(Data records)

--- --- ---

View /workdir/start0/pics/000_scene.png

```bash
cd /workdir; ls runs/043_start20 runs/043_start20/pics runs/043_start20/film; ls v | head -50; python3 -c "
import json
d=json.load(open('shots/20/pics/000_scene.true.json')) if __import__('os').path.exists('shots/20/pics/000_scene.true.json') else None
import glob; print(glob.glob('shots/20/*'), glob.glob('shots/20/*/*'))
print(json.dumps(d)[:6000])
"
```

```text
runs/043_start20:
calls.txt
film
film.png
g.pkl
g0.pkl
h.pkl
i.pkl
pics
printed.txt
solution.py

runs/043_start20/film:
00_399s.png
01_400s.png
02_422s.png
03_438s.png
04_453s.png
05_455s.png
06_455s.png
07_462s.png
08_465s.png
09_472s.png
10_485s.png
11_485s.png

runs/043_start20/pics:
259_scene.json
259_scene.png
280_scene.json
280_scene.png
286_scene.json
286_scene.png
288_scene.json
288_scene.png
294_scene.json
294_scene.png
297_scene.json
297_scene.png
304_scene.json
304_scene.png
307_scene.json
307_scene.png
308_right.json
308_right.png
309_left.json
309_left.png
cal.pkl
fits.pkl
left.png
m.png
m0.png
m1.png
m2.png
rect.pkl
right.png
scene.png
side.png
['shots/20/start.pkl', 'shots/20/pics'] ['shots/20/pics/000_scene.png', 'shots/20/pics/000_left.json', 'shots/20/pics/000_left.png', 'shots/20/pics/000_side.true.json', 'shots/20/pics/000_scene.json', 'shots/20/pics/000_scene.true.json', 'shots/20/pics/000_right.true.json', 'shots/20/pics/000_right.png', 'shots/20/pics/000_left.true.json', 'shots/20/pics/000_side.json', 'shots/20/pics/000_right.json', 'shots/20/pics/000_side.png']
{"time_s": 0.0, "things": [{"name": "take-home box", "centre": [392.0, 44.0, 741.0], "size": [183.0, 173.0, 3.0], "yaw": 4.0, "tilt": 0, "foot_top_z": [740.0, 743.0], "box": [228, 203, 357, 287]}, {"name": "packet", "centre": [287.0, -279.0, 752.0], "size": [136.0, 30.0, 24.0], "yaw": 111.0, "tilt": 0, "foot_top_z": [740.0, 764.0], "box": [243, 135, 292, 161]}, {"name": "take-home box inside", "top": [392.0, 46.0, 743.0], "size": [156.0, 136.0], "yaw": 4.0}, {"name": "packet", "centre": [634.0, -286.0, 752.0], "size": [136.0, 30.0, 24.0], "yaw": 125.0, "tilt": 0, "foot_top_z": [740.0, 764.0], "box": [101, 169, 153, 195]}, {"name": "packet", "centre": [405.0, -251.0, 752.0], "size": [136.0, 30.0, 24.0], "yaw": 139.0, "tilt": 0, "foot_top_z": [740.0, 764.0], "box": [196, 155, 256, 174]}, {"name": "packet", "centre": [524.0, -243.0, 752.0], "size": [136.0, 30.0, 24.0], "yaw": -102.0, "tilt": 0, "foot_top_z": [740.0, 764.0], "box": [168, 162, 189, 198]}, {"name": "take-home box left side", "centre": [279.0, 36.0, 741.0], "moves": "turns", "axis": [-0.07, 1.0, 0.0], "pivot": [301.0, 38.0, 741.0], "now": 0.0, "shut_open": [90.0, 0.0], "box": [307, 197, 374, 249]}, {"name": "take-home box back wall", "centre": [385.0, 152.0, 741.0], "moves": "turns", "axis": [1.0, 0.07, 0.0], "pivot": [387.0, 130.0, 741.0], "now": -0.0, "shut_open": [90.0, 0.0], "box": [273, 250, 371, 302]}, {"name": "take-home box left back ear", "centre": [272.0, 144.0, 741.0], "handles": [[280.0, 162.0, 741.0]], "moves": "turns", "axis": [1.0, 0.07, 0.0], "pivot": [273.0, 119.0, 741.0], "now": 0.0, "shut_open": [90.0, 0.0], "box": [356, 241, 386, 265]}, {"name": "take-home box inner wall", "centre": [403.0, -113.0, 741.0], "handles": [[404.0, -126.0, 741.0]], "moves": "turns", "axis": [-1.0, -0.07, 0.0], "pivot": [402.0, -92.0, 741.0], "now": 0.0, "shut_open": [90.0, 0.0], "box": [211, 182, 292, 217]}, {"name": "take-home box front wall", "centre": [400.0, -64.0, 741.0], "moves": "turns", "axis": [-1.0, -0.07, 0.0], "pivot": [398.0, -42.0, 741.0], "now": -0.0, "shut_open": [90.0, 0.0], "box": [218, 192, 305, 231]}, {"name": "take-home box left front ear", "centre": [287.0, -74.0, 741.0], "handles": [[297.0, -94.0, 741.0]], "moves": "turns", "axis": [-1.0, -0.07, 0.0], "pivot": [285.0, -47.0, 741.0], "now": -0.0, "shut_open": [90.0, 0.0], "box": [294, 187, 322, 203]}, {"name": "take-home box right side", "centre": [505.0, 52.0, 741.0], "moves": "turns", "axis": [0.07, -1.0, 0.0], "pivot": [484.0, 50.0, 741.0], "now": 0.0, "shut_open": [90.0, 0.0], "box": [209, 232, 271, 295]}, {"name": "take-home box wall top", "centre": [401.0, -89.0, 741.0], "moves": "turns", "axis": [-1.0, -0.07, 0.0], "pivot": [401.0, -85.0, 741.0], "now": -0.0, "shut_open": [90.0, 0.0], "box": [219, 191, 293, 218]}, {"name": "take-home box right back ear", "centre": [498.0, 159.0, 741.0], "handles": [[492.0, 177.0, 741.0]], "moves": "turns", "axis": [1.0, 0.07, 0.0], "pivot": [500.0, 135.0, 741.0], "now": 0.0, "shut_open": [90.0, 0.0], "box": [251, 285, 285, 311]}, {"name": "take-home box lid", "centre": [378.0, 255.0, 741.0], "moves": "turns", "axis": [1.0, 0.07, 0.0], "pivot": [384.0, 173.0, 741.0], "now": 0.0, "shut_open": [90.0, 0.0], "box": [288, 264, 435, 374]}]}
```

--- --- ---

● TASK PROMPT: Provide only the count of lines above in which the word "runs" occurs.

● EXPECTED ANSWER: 4